Он подумал и набрал номер Шварца. Шварц откликнулся уже после двух гудков.
– Как дела, шеф? – спросил он с несомненной тревогой. – Что-то ты запропал, как в Бермудском треугольнике…
– Была такая вероятность, – сказал Смолин. – Типчик наш… ты меня понял?.. хотел срубить дурных денег на фуфле. И начались непонятки…
– Ты где сейчас?
– В совершенно спокойном, надежном и безопасном месте, – сказал Смолин. – Практически на курорте, можно и так выразиться.
– Точно?
– Абсолютно, – сказал Смолин. – Вот что. Завтра рано утречком бери Фельдмаршала, садитесь в тачку и дуйте в Куруман.
– А нафига?
– Тьфу ты, – Смолин досадливо сморщился, – неужели не въехал? Завтра, максимум к обеду, мы там будем. Без машины, пешком пришлось потопать… Потом все объясню.
– Шеф, у тебя, точно, все путем?
– Совершенно, – сказал Смолин. – Завтра встретимся в Курумане. Только поглядывайте там… и всё, что легальненько… Усек?
– Ага.
– Ну, тогда до завтра, до связи. Расскажи там нашим, что к чему…
Он нажал «отбой», повернулся к Инге. Последовав его примеру, она мирно беседовала, сразу удалось сообразить, с мамой – преспокойно втюхивая ей, что все в порядке, что она давным-давно вернулась из Предивинска, просто раньше не было случая позвонить и сейчас беспокоиться о ней нет никаких поводов. Завтра утром позвонит. Разговор протекал спокойно, поскольку (Смолин уже бывал свидетелем) мама, надо полагать, с дочкиными ночными отсутствиями смирилась…
И тут до него дошло. Точнее, его пробило. Если еще точнее, он наконец сложил в уме несколько нюансов, деталей и частностей.

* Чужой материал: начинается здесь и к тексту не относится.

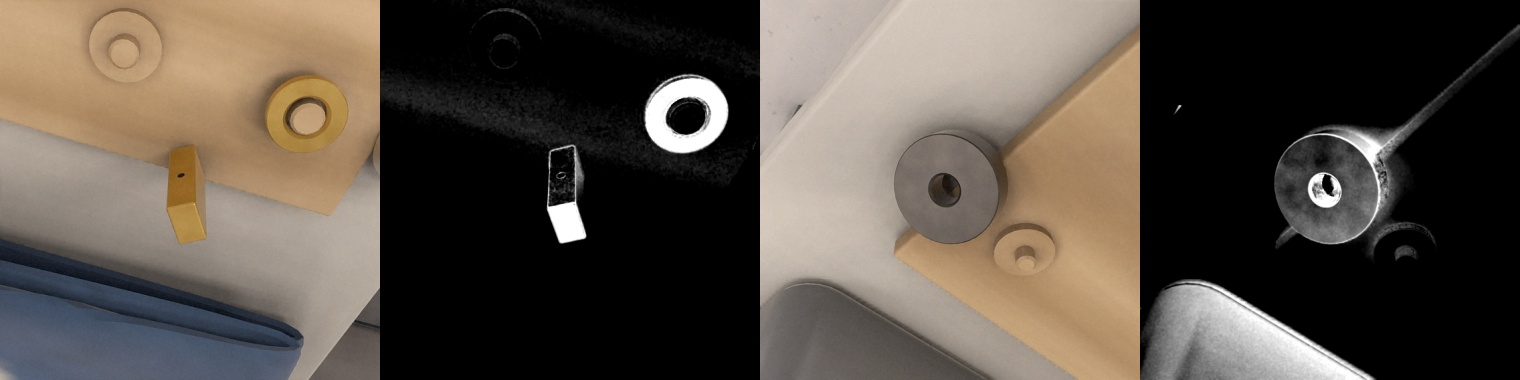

И то, что получилось… То, что получилось, господа мои, могло и успехом закончиться! Если только здесь и в самом деле есть потаенные обстоятельства…
Он вскочил.
– Что случилось? – встрепенулась Инга.
– У тебя пудра есть? – спросил Смолин, улыбаясь во весь рот.
– Ну да…
– Отлично. Сейчас понадобится…
Не тратя времени, он кинулся в сени, где оставил сумку. Минутным делом было, проковыряв в гимнастерке дырочки с помощью острого шильца из перочинного ножа, привинтить Красную Звезду и знак почетного чекиста – как и положено, с правой стороны. Совсем просто было прицепить медаль – как положено, слева. Торопливо сбросив одежду, он нырнул в гимнастерку, натянул галифе, сапоги. Сапоги оказались великоваты, но лишь самую чуточку – сойдет, не на парад же в них шлепать… Ремня, соответствовавшего бы форме, в наличии не имелось, но так даже лучше получится, эффектнее… Ремни-то у покойничков старательно, хозяйственно поснимали…
В первый миг Инга даже шарахнулась – когда он вышел на середину залитого лунным светом двора.
– Это я, – Смолин ухмыльнулся. – Ну, давай пудру…
Он вытряхнул себе на ладонь из плоской пластмассовой коробочки все содержимое, пробормотав: «Я тебе в Курумане новую куплю…», зажмурился и стал натирать физиономию пахучим порошком. Израсходовав весь, открыл глаза и спросил:
– У меня рожа, надеюсь, белая стала?
– Ну да… – растерянно ответила Инга.
– Вот и прекрасно, – сказал Смолин. – Я пошел…
– Куда?
– К бабке Нюре, естественно, – сказал Смолин. – Если в живых она без всяких церемоний вилами кидается, то к привидениям отнесется гораздо более уважительно. Коли уж человек верующий, то он обязан верить и в привидения… Как христианину и положено.
– Что за шутки?
– Это не шутки, – сказал Смолин серьезно. – Я с ней поговорю по душам. В качестве одного из тех, кто лежит там. И посмотрим, что получится.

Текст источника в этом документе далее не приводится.